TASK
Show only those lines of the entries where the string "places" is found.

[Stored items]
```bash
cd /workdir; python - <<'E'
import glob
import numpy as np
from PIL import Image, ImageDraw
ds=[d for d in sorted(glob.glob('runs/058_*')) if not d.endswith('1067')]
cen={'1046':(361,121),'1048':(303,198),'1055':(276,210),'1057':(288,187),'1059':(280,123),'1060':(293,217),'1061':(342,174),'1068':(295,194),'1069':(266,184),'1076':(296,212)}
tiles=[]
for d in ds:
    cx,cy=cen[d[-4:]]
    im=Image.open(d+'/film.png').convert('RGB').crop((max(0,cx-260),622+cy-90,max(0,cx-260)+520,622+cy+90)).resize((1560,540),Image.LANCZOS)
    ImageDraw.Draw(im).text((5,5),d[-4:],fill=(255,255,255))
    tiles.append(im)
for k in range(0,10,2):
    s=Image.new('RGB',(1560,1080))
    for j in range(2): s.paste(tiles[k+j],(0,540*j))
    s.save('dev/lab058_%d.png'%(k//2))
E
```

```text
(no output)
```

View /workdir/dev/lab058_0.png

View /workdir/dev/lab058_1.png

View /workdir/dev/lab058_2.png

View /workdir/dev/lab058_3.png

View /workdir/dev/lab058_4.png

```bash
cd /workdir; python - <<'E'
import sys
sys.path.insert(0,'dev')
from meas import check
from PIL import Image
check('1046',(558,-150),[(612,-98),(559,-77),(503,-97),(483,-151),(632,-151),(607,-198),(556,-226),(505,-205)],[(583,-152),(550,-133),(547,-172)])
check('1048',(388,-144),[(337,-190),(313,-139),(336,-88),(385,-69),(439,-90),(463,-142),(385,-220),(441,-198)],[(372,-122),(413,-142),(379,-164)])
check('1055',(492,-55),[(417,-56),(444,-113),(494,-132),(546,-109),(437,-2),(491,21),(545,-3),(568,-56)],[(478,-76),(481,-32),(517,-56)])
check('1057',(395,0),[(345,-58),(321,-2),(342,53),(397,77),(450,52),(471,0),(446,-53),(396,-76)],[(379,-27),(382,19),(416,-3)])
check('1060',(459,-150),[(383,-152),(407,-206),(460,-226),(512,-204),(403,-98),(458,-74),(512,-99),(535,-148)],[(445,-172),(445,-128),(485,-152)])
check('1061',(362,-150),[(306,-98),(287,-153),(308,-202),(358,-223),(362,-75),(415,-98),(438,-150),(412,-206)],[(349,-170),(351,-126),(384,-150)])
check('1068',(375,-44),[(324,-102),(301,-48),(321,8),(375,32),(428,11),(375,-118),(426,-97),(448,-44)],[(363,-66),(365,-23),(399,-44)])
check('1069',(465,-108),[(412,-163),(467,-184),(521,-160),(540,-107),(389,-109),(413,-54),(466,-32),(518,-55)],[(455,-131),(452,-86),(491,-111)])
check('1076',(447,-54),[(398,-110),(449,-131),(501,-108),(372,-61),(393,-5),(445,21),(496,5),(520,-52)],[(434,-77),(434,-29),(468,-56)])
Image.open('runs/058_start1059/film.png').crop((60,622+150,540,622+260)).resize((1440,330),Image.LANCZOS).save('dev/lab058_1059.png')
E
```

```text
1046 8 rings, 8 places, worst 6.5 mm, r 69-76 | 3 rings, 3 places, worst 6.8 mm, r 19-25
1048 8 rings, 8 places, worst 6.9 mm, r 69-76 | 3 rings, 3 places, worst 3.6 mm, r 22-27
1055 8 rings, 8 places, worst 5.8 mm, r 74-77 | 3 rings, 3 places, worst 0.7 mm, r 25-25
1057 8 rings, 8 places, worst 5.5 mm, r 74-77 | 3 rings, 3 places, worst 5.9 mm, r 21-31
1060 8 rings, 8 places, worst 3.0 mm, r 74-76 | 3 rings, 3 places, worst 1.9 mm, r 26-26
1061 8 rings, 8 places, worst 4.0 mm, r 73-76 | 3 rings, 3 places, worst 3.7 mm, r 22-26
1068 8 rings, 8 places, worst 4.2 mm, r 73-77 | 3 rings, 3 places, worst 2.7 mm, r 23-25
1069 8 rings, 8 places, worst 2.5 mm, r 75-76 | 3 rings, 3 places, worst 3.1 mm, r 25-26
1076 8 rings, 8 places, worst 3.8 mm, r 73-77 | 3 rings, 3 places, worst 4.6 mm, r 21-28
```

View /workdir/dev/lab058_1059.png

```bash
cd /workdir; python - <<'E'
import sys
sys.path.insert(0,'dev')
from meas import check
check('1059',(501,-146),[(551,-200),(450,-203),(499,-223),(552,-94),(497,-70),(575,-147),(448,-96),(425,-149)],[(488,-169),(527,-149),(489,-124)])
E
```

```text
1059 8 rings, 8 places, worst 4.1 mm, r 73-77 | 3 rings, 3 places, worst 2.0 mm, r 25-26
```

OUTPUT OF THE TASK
1046 8 rings, 8 places, worst 6.5 mm, r 69-76 | 3 rings, 3 places, worst 6.8 mm, r 19-25
1048 8 rings, 8 places, worst 6.9 mm, r 69-76 | 3 rings, 3 places, worst 3.6 mm, r 22-27
1055 8 rings, 8 places, worst 5.8 mm, r 74-77 | 3 rings, 3 places, worst 0.7 mm, r 25-25
1057 8 rings, 8 places, worst 5.5 mm, r 74-77 | 3 rings, 3 places, worst 5.9 mm, r 21-31
1060 8 rings, 8 places, worst 3.0 mm, r 74-76 | 3 rings, 3 places, worst 1.9 mm, r 26-26
1061 8 rings, 8 places, worst 4.0 mm, r 73-76 | 3 rings, 3 places, worst 3.7 mm, r 22-26
1068 8 rings, 8 places, worst 4.2 mm, r 73-77 | 3 rings, 3 places, worst 2.7 mm, r 23-25
1069 8 rings, 8 places, worst 2.5 mm, r 75-76 | 3 rings, 3 places, worst 3.1 mm, r 25-26
1076 8 rings, 8 places, worst 3.8 mm, r 73-77 | 3 rings, 3 places, worst 4.6 mm, r 21-28
1059 8 rings, 8 places, worst 4.1 mm, r 73-77 | 3 rings, 3 places, worst 2.0 mm, r 25-26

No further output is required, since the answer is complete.